OSHA Rulings Poised to Impact Industry Throughout 2015
Posted on January 5, 2015 | in Health
As we bid goodbye to 2014 and settle into the new year, it’s important to stay focused on the issues that OSHA is likely to tackle in 2015 and to anticipate what the impact of any regulatory changes could be.
Already on this blog, we’ve reviewed several areas in which OSHA looks likely to make updates or adjustments in 2015. These have included federal OSHA’s oversight of state plans, PPE requirements for healthcare workers handling infectious disease patients, and of course recordkeeping changes related to OSHA’s impending adoption of GHS. However, there are several additional areas where OSHA looks poised to make significant moves later in the year.
Backover Injuries and Fatalities
OSHA has been identifying backover injuries and fatalities as a possible area for new regulation since it first issued a related RFI back in 2012. Many think 2015 will be the year we see definitive movement. According to OSHA, between 2005 and 2010, there were 358 on-the-job fatalities resulting from backovers — that is, accidents in which a vehicle was operating in reverse. OSHA singles out dump trucks, tractor trailers, and garbage trucks especially as having “caused a large number of deaths” in backover incidents. If or when OSHA chooses to act on this issue, likely rule changes could involve new requirements for backup alarms, backup cameras for drivers, and proximity detection systems.
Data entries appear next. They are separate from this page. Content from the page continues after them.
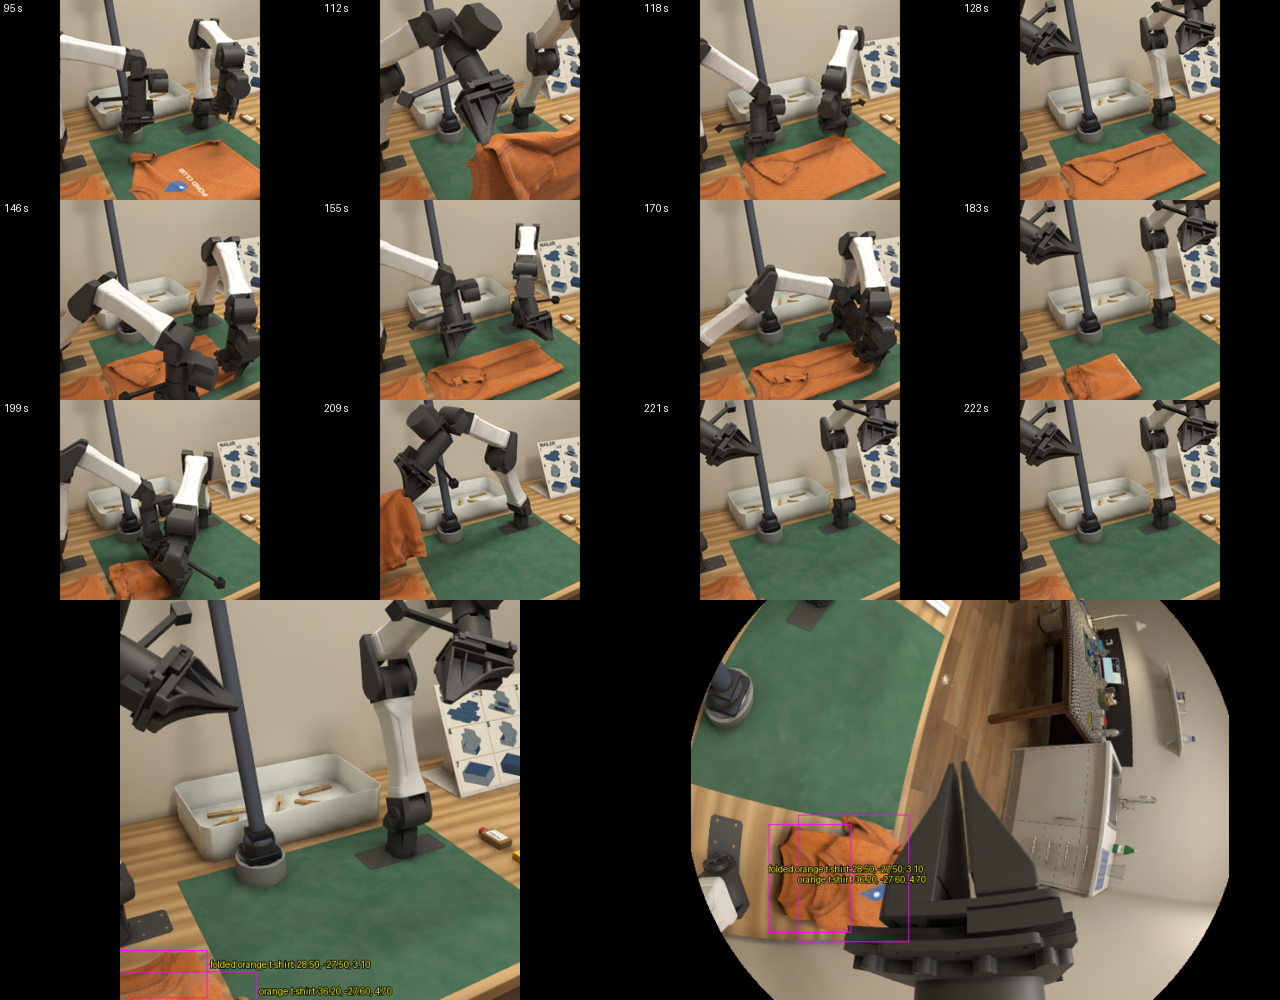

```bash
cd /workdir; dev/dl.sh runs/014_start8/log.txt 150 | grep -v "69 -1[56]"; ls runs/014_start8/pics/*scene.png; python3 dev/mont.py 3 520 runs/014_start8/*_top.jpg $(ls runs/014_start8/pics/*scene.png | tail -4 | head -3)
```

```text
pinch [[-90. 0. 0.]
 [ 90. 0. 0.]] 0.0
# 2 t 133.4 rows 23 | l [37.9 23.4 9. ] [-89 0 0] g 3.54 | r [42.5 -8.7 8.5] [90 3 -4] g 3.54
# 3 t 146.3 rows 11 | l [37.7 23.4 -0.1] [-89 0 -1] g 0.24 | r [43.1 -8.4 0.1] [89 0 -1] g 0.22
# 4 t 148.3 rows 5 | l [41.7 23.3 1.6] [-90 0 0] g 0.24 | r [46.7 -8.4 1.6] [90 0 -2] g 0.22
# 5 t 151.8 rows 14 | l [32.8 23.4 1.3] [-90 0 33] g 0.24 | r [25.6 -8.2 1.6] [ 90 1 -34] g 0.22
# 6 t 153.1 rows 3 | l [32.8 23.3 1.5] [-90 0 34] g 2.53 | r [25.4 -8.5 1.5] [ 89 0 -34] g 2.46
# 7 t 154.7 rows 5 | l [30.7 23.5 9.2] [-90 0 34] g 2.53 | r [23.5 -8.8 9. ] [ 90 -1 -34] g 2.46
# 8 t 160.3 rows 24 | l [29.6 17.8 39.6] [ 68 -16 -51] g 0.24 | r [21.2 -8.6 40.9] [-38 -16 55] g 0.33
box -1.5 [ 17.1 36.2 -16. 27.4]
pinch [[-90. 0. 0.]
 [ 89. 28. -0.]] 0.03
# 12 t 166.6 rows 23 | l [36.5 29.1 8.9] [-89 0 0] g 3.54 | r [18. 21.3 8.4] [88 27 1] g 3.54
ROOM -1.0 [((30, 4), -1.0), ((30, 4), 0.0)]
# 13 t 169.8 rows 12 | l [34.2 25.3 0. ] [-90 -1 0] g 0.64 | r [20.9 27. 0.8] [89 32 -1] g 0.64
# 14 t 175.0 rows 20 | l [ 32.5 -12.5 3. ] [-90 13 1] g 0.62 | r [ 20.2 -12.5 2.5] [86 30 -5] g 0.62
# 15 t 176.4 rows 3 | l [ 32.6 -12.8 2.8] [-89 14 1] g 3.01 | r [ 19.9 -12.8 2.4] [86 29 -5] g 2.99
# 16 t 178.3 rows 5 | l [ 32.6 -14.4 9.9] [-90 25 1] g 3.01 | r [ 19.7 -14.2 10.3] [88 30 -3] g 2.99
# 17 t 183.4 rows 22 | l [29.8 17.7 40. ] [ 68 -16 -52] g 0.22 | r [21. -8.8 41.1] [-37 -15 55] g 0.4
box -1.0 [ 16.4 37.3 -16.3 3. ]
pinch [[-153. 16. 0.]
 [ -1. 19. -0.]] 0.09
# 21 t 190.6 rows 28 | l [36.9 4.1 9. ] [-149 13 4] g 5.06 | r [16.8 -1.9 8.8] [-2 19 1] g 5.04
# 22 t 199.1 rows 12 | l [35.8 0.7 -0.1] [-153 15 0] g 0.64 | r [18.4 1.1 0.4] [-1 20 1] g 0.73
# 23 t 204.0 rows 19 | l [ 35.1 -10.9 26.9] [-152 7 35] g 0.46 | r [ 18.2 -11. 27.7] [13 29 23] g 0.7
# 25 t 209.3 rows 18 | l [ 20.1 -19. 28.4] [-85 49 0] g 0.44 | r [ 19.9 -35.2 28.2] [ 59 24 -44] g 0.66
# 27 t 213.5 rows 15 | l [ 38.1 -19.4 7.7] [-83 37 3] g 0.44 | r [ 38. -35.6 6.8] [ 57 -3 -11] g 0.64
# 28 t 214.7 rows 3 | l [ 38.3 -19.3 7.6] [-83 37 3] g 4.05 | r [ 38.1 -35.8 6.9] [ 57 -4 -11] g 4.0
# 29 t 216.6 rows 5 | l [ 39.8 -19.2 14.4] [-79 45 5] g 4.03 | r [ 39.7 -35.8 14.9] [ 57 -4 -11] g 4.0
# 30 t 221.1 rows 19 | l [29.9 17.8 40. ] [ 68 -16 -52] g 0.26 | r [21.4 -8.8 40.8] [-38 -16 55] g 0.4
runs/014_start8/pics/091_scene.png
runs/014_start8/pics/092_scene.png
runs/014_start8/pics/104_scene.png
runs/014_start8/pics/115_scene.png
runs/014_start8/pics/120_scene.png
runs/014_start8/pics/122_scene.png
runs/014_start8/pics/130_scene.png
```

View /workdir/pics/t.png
Another area where OSHA is expected to be active is beryllium safety. OSHA said it plans to publish a notice of proposed rulemaking on worker exposure to beryllium sometime during 2015. Beryllium is a lightweight metal used in the aerospace, nuclear, and general manufacturing industries. As a metal alloy, it can be found in dental appliances, golf clubs, wheelchairs, and electronic devices. According to OSHA, inhaling beryllium dust or fumes can have serious health effects, including chronic lung disease and cancer. A 29-year NIOSH study of workers in beryllium plants found elevated rates of lung, kidney, and heart disease, as well as mouth cancers. OSHA’s safety requirements for beryllium are currently part of its standards for general industry. However, if OSHA moves on this issue in 2015, new regulations are likely to include beryllium-specific safety requirements.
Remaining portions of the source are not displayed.